Ahmad's brother, Kamaran Ahmad Ali, said after the verdict: 'Kamil was a much-loved brother, uncle and cousin. If he had been protected by the authorities, he would be alive today. Why was he not protected? We must have an answer to that question.'

The family's solicitor, Tony Murphy of Bhatt Murphy, described the murder as 'preventable'.

'The evidence heard at trial points to a systemic, multi-agency failure to protect a known victim of violent race hate crime from a known perpetrator,' he said.

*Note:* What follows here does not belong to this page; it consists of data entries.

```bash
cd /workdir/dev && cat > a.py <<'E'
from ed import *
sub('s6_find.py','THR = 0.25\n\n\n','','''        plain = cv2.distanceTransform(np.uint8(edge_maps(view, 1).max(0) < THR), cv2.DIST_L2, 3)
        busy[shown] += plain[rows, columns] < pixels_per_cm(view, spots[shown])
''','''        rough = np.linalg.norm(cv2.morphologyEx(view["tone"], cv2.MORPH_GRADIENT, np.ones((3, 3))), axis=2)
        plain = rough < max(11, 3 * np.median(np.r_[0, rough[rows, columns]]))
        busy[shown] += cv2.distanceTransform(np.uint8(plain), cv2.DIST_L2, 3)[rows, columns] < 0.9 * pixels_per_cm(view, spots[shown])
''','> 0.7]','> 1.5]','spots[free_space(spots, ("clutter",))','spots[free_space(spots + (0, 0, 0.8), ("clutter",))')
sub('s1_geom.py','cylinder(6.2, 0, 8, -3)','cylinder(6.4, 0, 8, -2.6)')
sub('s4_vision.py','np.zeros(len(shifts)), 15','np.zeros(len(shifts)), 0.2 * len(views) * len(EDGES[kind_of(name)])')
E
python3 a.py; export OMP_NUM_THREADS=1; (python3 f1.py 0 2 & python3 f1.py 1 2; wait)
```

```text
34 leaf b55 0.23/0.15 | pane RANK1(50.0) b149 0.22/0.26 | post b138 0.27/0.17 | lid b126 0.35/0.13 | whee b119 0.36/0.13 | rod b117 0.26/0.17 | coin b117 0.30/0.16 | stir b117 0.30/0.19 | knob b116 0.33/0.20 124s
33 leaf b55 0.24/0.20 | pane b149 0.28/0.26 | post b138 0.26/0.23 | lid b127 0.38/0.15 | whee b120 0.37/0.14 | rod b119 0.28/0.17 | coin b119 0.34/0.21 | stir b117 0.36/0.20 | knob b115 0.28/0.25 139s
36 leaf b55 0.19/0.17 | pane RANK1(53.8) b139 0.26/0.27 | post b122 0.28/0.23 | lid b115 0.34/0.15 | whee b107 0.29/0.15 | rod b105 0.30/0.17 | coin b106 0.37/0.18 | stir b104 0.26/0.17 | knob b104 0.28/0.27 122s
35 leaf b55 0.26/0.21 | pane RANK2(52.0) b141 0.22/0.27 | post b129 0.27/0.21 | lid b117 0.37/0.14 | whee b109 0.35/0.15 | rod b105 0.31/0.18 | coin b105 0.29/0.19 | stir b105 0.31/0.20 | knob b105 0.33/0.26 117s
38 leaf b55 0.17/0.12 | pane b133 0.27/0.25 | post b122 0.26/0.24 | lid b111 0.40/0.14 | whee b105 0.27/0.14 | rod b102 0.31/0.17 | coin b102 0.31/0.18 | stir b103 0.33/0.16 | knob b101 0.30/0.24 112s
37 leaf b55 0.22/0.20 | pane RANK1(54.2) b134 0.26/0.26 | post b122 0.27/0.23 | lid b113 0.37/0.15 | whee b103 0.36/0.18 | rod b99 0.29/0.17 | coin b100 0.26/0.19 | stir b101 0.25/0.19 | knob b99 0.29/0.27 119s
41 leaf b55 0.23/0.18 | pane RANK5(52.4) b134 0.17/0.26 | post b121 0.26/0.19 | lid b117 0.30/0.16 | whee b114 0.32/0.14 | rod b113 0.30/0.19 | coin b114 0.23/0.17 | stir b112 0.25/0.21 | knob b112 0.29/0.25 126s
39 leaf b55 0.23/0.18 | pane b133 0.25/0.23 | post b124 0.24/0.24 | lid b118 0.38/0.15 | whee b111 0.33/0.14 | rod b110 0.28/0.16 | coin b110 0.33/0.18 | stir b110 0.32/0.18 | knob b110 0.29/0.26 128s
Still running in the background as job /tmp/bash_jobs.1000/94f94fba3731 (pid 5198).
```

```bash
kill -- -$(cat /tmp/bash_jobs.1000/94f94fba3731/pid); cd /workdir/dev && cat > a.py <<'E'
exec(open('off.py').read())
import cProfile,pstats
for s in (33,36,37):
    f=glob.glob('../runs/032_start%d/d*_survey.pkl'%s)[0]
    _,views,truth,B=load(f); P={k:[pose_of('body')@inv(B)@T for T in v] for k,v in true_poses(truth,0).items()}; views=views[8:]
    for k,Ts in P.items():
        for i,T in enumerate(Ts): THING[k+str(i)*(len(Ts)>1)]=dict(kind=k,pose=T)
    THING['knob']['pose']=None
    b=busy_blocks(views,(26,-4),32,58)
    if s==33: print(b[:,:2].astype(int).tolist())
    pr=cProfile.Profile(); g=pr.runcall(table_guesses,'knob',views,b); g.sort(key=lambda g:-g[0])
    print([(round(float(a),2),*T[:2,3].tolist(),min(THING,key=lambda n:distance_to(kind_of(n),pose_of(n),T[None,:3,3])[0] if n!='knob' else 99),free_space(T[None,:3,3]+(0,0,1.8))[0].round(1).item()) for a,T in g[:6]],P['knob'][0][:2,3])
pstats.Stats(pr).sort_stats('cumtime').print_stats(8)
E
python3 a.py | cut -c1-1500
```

'The family ask the authorities to be open about their failure to protect Kamil so that other lives can be protected.'

After the verdict Detective Chief Inspector Richard Ocone said: 'Barry may have a history of serious mental illness but at the time he attacked Kamil he knew exactly what he was doing.

'The public are now much safer with him off the streets for he is an exceptionally dangerous man.'

Alex Raikes from the campaign group Stand Against Racism and Inequality (Sari) said more help should have been available for Mr Ahmad.

'We're seeing cutbacks where we're seeing agencies losing more and more resources, more and more front-line resources, some of our most vulnerable people are even less safe,' she said.

'That means that we, as the voluntary and charitable sector, have got to step up and we've got to do more than we ever have done before to be the eyes and ears of people who are so vulnerable, and Kamil was one of those individuals.'

A spokesman for Avon and Wiltshire Mental Health Partnership NHS Trust described the murder as 'tragic and brutal'.

'We remain committed to close co-operation with all agencies in an effort to prevent such an event happening in the future,' he said.

John Hoskinson, chief executive of the Milestones Trust, said an internal review was being conducted, as well as other investigations.

'We do understand this is a very difficult time for those involved but are unable to comment further until the results of these investigations are known,' Mr Hoskinson added.

Judge Mrs Justice May will sentence Barry on November 10.